The 100-gallon-per-minute treatment process designed by WaterTectonics consisted of one primary detention tank, an electrocoagulation (EC) unit for turbidity and metals reduction, one settling tank, three pod sand filtration units, and final polishing with three GAC vessels in lead-lag configuration. The EC process has a general use level designation (GULD) issued by the Washington DOE for use on construction sites. While there are a number of liquid chemicals that carry GULD approvals, EC was chosen as its GULD allows continuous operation without onsite labor as long as the remote notification package is enabled. Because groundwater dewatering would occur 24/7, EC was the technology chosen. The EC system monitors turbidity and pH prior to final discharge through the GAC, which prevents discharge of out-of-spec water while also preventing premature blinding of the GAC should a system upset occur.
Sea Con LLC, the project general contractor, prepared a 1,500-square-foot level pad for the detention and active treatment system equipment. Groundwater and site stormwater were directed to the primary detention tank. Initially, the system was operated in batches to prove that the process produced effluent that met the AO discharge limits. After successfully treating two consecutive batches and authorization from DOE, the system was switched to automated flow-through mode. Once the system was operating in an automatic mode, Sea Con installed pumps throughout the site that continuously transferred construction water to the treatment system. Even with a historically wet winter, the treatment system was able to keep pace with the construction dewatering activities. This allowed earthwork and concrete activities to continue unimpeded through the winter season. To ensure compliance with the DOE standards, analytical samples were and continue to be taken weekly, confirming discharge requirements are being met.

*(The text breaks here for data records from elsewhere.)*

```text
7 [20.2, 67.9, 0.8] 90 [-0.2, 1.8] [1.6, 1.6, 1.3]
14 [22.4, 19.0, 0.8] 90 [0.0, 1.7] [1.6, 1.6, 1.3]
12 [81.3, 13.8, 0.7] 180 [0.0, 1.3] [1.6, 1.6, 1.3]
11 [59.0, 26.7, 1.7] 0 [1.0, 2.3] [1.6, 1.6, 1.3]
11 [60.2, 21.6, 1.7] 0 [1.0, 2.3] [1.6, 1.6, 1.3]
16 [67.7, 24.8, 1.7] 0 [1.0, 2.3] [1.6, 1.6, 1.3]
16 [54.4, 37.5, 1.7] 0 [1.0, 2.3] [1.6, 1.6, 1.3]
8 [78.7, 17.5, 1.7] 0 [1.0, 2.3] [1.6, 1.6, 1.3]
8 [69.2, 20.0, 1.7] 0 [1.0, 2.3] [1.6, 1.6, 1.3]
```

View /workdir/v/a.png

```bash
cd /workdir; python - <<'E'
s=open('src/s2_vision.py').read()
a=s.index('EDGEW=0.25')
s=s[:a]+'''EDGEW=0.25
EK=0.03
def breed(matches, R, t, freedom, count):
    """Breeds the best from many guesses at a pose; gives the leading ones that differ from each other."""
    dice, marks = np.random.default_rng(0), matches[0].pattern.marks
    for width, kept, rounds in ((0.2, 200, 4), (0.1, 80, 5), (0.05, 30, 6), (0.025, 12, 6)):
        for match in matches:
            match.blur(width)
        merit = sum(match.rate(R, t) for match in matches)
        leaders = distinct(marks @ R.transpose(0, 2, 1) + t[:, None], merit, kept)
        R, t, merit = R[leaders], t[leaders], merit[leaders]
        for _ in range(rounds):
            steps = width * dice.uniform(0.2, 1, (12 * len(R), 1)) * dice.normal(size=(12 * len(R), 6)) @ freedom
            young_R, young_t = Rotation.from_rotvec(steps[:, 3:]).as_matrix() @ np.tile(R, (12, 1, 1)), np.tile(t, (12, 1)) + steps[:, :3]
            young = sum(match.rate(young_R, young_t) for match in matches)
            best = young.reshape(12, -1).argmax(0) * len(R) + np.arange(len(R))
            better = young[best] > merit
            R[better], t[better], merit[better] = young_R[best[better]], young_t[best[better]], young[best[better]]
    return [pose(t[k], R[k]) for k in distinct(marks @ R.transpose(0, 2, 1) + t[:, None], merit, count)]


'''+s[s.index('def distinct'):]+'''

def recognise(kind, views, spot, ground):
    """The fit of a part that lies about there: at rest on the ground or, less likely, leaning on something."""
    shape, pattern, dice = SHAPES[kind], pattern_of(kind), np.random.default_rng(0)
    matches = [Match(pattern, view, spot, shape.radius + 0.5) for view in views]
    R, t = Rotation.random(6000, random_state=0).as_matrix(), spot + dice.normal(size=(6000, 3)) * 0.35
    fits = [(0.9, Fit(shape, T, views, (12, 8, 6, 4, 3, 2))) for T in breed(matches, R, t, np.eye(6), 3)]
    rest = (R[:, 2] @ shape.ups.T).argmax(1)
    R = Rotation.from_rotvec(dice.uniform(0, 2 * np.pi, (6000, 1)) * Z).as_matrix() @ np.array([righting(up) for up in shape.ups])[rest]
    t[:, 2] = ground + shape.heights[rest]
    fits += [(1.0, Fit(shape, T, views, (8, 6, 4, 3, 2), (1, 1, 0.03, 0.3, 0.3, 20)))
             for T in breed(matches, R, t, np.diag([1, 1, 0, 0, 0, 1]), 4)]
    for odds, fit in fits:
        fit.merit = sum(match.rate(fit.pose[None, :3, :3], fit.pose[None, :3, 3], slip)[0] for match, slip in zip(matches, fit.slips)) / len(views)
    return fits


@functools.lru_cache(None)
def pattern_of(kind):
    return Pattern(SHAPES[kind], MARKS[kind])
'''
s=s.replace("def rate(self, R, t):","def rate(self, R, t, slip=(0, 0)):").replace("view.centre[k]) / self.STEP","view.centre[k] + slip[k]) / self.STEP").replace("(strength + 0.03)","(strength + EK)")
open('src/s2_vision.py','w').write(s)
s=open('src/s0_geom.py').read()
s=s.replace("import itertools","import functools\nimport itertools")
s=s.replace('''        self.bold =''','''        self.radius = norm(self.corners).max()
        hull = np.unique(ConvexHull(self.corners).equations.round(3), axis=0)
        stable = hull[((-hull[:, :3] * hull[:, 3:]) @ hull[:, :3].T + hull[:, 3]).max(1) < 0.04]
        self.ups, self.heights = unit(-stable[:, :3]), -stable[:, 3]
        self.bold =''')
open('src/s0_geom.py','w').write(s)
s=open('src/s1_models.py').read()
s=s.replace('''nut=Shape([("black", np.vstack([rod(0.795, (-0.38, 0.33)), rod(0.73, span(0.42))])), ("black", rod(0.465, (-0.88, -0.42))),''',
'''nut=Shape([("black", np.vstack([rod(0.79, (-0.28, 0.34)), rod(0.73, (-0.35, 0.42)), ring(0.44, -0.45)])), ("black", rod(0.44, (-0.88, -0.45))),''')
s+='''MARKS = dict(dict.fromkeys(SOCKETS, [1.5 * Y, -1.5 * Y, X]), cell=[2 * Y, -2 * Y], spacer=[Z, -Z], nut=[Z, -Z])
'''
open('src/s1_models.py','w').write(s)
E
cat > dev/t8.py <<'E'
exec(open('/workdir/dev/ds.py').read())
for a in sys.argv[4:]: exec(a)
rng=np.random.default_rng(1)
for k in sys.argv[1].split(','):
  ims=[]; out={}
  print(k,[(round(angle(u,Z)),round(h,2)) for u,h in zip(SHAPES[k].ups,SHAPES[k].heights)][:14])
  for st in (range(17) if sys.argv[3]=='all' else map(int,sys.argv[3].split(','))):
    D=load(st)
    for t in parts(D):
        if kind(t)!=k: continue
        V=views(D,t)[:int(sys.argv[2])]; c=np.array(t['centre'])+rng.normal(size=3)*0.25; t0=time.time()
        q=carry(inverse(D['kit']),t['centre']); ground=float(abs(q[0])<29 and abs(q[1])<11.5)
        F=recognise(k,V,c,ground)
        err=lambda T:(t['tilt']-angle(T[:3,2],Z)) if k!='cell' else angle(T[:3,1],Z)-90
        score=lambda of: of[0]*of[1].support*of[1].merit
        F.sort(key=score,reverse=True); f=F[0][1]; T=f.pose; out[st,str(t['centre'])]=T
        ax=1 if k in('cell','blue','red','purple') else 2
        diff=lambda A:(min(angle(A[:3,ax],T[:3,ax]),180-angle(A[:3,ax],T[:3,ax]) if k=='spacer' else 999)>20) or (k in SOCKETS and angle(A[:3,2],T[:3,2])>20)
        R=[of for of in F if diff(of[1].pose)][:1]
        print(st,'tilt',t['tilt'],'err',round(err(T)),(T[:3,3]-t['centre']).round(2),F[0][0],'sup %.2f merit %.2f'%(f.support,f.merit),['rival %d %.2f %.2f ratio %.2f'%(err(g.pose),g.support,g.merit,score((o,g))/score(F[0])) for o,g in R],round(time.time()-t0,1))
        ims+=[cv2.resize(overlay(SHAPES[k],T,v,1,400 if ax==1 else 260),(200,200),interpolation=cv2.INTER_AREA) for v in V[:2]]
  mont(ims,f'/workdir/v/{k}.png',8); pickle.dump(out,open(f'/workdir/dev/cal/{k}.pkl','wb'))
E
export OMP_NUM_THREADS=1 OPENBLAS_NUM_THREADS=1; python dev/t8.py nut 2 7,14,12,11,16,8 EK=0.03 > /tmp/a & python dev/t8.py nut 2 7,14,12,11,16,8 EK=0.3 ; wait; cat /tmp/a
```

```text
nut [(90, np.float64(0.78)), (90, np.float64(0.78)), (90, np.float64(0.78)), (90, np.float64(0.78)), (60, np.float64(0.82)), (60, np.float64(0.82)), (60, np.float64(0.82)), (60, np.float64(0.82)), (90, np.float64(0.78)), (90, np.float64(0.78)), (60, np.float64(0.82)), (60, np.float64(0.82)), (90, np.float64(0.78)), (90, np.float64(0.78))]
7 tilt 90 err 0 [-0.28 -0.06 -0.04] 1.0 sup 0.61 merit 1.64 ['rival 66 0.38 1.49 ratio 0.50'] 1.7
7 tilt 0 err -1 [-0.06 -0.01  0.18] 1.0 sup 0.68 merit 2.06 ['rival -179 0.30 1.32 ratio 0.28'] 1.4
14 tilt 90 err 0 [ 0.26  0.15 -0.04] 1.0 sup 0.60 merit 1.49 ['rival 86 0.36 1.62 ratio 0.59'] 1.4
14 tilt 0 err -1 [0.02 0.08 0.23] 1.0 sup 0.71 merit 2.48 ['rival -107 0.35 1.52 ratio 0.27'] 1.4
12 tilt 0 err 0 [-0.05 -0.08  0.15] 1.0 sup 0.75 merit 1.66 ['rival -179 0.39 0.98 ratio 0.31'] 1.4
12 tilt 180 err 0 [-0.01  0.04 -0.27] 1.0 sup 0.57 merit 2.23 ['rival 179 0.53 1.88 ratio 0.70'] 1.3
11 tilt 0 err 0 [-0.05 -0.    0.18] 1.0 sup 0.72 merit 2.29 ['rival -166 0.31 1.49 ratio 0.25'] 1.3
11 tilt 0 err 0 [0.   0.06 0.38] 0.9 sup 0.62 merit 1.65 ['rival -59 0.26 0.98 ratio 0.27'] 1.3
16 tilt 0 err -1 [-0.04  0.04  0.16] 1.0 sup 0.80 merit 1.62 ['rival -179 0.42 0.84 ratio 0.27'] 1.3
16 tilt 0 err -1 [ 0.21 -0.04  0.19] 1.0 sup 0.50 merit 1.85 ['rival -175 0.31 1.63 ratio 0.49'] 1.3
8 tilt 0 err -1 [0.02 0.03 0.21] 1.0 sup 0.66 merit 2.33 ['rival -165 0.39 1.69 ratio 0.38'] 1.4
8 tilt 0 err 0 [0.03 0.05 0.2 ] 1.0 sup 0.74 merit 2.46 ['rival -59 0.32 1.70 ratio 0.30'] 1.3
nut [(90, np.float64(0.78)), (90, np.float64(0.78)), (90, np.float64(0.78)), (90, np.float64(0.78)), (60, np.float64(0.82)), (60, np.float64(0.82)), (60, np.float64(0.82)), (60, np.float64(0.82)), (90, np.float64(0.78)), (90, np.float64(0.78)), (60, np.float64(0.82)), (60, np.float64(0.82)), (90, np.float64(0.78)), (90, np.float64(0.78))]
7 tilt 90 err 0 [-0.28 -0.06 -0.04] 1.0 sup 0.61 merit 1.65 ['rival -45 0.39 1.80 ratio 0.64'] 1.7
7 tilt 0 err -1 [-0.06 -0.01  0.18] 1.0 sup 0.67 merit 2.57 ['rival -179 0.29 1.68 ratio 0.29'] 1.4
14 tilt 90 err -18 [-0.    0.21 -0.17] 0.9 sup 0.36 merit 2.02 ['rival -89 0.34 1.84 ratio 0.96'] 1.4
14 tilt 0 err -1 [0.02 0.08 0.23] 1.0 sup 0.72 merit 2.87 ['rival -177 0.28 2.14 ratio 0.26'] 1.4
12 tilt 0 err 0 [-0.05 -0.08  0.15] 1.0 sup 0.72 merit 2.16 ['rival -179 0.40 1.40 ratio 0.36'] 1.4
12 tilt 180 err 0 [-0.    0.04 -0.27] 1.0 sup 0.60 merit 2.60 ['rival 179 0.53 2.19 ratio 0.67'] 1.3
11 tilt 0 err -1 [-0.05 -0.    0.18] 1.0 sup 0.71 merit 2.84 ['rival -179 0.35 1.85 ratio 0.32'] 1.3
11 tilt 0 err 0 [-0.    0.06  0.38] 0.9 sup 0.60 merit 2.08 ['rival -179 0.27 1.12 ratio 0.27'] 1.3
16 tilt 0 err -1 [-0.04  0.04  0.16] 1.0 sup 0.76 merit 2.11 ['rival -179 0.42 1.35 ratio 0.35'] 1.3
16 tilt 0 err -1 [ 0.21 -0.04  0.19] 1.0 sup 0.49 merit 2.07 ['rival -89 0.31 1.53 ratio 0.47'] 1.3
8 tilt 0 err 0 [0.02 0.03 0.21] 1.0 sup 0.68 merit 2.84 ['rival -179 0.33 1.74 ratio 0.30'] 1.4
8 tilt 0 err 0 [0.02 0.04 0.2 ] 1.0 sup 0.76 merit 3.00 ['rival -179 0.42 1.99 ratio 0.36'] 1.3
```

Management of site BMPs is still required even with an active treatment system onsite. Sea Con has been consistent with BMP upgrades and maintenance but chose to bring in WaterTectonics’ certified erosion and sediment control leads (CESCLs) to perform weekly site inspections as required by DOE’s NPDES permit. Inspections include a full evaluation of current construction-site BMPs, water-quality sampling, and site visit summary reports. Monthly discharge monitoring reports were filed with DOE as part of this service as well.
To date, water discharged from the site has met CSWGP/AO standards. As earthwork activities wrap up and the project moves into vertical development, the active treatment system will be scaled back to save both expenses and construction space. Influent water-quality testing will dictate the ability to remove treatment components as the pathways of exposure are eliminated.
Without active treatment and a thoughtful construction management team, this project would have been delayed at best or worse, completely shelved. The mix of poor site soils, widespread contamination, environmentally critical areas, and last-minute regulatory changes made redevelopment a significant challenge. With the project team working together toward common goals, this project has continued on schedule and on budget.